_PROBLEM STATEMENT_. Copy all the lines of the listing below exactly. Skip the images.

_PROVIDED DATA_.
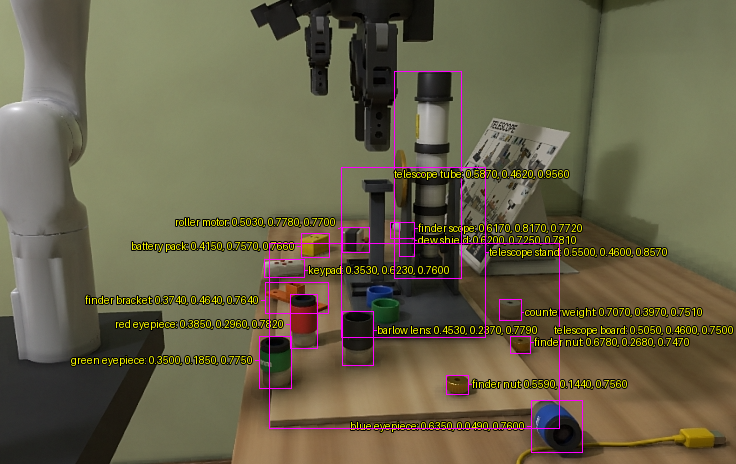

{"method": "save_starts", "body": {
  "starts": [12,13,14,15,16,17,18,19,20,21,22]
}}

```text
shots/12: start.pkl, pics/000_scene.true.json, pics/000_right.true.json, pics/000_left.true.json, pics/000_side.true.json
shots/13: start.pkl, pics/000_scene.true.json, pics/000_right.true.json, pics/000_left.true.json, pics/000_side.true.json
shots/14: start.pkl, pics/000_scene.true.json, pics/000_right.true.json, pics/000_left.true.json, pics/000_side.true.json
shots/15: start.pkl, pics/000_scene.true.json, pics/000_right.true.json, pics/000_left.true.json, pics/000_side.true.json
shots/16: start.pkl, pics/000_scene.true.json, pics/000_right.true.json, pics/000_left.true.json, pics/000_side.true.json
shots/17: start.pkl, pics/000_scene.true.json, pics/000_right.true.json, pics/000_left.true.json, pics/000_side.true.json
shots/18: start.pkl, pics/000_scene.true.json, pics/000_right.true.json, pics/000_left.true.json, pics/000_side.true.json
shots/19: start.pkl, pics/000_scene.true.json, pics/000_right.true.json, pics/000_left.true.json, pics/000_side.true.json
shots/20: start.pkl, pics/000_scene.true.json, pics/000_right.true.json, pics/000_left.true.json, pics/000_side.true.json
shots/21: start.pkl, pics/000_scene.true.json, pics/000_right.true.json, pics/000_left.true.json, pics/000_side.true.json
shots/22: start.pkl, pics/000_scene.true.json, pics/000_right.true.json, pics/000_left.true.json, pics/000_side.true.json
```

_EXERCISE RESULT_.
{"method": "save_starts", "body": {
  "starts": [12,13,14,15,16,17,18,19,20,21,22]
}}

```text
shots/12: start.pkl, pics/000_scene.true.json, pics/000_right.true.json, pics/000_left.true.json, pics/000_side.true.json
shots/13: start.pkl, pics/000_scene.true.json, pics/000_right.true.json, pics/000_left.true.json, pics/000_side.true.json
shots/14: start.pkl, pics/000_scene.true.json, pics/000_right.true.json, pics/000_left.true.json, pics/000_side.true.json
shots/15: start.pkl, pics/000_scene.true.json, pics/000_right.true.json, pics/000_left.true.json, pics/000_side.true.json
shots/16: start.pkl, pics/000_scene.true.json, pics/000_right.true.json, pics/000_left.true.json, pics/000_side.true.json
shots/17: start.pkl, pics/000_scene.true.json, pics/000_right.true.json, pics/000_left.true.json, pics/000_side.true.json
shots/18: start.pkl, pics/000_scene.true.json, pics/000_right.true.json, pics/000_left.true.json, pics/000_side.true.json
shots/19: start.pkl, pics/000_scene.true.json, pics/000_right.true.json, pics/000_left.true.json, pics/000_side.true.json
shots/20: start.pkl, pics/000_scene.true.json, pics/000_right.true.json, pics/000_left.true.json, pics/000_side.true.json
shots/21: start.pkl, pics/000_scene.true.json, pics/000_right.true.json, pics/000_left.true.json, pics/000_side.true.json
shots/22: start.pkl, pics/000_scene.true.json, pics/000_right.true.json, pics/000_left.true.json, pics/000_side.true.json
```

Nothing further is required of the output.